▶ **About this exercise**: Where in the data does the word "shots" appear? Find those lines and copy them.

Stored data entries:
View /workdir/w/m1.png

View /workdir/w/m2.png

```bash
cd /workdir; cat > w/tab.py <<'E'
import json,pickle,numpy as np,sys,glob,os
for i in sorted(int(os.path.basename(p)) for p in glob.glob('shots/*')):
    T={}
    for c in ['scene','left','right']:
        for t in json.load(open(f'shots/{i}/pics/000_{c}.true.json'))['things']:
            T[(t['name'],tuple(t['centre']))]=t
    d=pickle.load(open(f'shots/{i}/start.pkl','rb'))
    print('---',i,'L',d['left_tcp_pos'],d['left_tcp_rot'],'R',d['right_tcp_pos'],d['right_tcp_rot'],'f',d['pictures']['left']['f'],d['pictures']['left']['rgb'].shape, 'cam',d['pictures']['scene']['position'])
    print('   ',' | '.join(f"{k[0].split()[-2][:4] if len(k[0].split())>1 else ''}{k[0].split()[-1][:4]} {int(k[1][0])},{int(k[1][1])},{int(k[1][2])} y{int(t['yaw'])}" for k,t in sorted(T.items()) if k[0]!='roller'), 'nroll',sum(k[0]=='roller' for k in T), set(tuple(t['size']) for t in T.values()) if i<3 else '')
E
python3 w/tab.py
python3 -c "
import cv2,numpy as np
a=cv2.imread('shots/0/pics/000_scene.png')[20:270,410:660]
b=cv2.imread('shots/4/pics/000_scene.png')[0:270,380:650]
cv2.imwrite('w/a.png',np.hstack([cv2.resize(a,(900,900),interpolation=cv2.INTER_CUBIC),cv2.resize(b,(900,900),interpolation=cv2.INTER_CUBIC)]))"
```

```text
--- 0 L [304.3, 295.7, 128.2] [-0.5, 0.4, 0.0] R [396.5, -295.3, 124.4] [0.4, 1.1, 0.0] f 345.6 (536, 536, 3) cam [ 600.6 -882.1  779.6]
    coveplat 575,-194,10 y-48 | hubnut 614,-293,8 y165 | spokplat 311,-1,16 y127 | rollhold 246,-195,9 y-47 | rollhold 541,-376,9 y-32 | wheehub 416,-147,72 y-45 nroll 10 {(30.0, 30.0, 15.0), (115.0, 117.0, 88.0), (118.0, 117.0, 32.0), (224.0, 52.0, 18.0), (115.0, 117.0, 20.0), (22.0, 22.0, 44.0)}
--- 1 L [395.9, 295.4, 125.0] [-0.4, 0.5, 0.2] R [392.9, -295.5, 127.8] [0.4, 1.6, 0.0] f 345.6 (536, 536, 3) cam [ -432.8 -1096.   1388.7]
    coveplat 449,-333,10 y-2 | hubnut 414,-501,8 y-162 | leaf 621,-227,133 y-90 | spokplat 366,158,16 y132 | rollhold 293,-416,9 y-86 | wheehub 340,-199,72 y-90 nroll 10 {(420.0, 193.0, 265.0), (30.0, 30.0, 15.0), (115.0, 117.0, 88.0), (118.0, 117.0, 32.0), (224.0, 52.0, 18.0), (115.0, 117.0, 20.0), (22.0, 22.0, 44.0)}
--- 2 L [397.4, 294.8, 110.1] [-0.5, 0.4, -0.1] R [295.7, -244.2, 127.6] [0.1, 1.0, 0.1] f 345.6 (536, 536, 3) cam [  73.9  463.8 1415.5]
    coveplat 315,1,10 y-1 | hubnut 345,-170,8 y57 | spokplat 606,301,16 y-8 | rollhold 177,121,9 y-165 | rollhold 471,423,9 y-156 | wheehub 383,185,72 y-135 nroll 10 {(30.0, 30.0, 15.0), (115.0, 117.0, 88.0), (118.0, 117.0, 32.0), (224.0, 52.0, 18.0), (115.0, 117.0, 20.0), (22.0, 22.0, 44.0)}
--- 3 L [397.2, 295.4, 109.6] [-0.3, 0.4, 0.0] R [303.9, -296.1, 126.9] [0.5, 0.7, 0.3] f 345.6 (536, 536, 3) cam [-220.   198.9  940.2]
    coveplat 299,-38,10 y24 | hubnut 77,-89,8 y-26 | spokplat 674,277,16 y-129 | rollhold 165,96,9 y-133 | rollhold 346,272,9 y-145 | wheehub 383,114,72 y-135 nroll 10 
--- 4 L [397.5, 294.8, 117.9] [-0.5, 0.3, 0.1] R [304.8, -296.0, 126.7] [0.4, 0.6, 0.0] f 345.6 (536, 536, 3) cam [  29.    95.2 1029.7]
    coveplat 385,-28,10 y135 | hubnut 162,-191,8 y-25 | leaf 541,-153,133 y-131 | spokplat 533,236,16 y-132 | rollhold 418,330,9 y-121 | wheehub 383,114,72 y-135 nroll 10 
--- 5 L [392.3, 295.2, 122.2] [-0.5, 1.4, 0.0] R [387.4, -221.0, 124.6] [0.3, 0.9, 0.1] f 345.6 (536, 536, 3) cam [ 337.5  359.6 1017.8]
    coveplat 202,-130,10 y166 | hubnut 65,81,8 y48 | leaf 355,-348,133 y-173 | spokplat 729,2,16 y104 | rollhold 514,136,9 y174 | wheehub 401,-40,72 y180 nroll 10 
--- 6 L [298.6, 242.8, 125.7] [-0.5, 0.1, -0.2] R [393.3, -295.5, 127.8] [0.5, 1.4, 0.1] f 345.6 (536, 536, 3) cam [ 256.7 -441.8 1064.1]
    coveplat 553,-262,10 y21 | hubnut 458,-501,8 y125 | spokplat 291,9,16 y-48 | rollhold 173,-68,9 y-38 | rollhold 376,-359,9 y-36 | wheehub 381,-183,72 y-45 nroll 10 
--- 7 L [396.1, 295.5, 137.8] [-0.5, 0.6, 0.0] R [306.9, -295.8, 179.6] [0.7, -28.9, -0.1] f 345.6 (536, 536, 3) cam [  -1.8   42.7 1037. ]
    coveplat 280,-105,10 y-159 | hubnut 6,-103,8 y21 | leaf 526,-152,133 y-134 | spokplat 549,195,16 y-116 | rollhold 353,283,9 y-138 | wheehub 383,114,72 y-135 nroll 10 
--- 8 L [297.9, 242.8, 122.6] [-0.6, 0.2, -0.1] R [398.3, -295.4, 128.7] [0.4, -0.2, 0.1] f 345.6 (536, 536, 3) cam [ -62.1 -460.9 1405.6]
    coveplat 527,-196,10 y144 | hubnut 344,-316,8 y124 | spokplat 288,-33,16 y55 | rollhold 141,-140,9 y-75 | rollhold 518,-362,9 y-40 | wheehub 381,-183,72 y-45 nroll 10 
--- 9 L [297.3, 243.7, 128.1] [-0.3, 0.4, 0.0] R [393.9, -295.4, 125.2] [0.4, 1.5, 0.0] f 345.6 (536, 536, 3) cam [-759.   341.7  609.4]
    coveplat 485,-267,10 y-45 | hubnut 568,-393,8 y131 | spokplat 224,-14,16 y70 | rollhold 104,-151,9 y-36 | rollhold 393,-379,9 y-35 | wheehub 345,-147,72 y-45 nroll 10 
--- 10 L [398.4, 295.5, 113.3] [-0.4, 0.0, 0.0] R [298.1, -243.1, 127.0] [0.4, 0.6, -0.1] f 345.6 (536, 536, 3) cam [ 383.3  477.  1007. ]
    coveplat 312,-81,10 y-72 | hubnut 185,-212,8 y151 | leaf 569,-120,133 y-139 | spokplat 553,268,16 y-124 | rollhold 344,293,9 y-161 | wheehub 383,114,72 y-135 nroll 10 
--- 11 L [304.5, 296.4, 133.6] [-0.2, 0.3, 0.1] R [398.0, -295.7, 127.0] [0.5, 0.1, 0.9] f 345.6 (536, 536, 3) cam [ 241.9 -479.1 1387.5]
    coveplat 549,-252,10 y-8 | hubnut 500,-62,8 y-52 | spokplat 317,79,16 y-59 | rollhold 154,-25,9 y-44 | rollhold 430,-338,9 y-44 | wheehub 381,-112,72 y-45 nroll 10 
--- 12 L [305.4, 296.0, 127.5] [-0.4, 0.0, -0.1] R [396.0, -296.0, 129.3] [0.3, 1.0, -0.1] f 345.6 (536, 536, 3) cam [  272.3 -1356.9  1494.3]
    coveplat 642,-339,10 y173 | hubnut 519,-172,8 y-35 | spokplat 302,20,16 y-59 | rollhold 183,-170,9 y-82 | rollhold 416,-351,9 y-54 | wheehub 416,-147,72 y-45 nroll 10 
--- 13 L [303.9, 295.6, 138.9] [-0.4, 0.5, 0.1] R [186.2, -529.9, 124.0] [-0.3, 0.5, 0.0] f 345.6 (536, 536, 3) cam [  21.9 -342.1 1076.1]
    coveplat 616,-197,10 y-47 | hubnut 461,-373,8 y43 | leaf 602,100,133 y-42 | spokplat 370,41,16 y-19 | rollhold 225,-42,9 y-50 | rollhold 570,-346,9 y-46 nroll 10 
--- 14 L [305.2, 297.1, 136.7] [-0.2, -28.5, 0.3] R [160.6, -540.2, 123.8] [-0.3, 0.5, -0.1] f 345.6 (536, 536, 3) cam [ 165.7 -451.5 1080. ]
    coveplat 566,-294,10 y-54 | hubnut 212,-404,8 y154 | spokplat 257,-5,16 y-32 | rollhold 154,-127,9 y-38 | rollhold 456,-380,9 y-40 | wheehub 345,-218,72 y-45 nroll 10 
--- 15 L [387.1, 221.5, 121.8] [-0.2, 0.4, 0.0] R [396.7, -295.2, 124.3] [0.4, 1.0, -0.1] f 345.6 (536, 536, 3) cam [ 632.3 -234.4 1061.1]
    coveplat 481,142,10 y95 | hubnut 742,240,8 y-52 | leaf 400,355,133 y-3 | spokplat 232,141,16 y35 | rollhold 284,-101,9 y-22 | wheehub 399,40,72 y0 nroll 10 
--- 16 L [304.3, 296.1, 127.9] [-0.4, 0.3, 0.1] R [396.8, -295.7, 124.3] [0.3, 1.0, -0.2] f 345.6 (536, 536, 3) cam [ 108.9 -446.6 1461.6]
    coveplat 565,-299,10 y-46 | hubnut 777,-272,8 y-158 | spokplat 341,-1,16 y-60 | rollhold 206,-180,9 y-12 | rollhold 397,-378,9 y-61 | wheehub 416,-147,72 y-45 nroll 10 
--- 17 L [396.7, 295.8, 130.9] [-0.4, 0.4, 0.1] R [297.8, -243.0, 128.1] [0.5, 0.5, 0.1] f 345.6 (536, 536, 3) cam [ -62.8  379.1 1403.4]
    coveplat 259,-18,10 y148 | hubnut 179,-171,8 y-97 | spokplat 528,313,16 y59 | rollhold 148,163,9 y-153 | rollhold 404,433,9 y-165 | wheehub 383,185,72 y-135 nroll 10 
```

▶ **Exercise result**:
for i in sorted(int(os.path.basename(p)) for p in glob.glob('shots/*')):
        for t in json.load(open(f'shots/{i}/pics/000_{c}.true.json'))['things']:
    d=pickle.load(open(f'shots/{i}/start.pkl','rb'))
a=cv2.imread('shots/0/pics/000_scene.png')[20:270,410:660]
b=cv2.imread('shots/4/pics/000_scene.png')[0:270,380:650]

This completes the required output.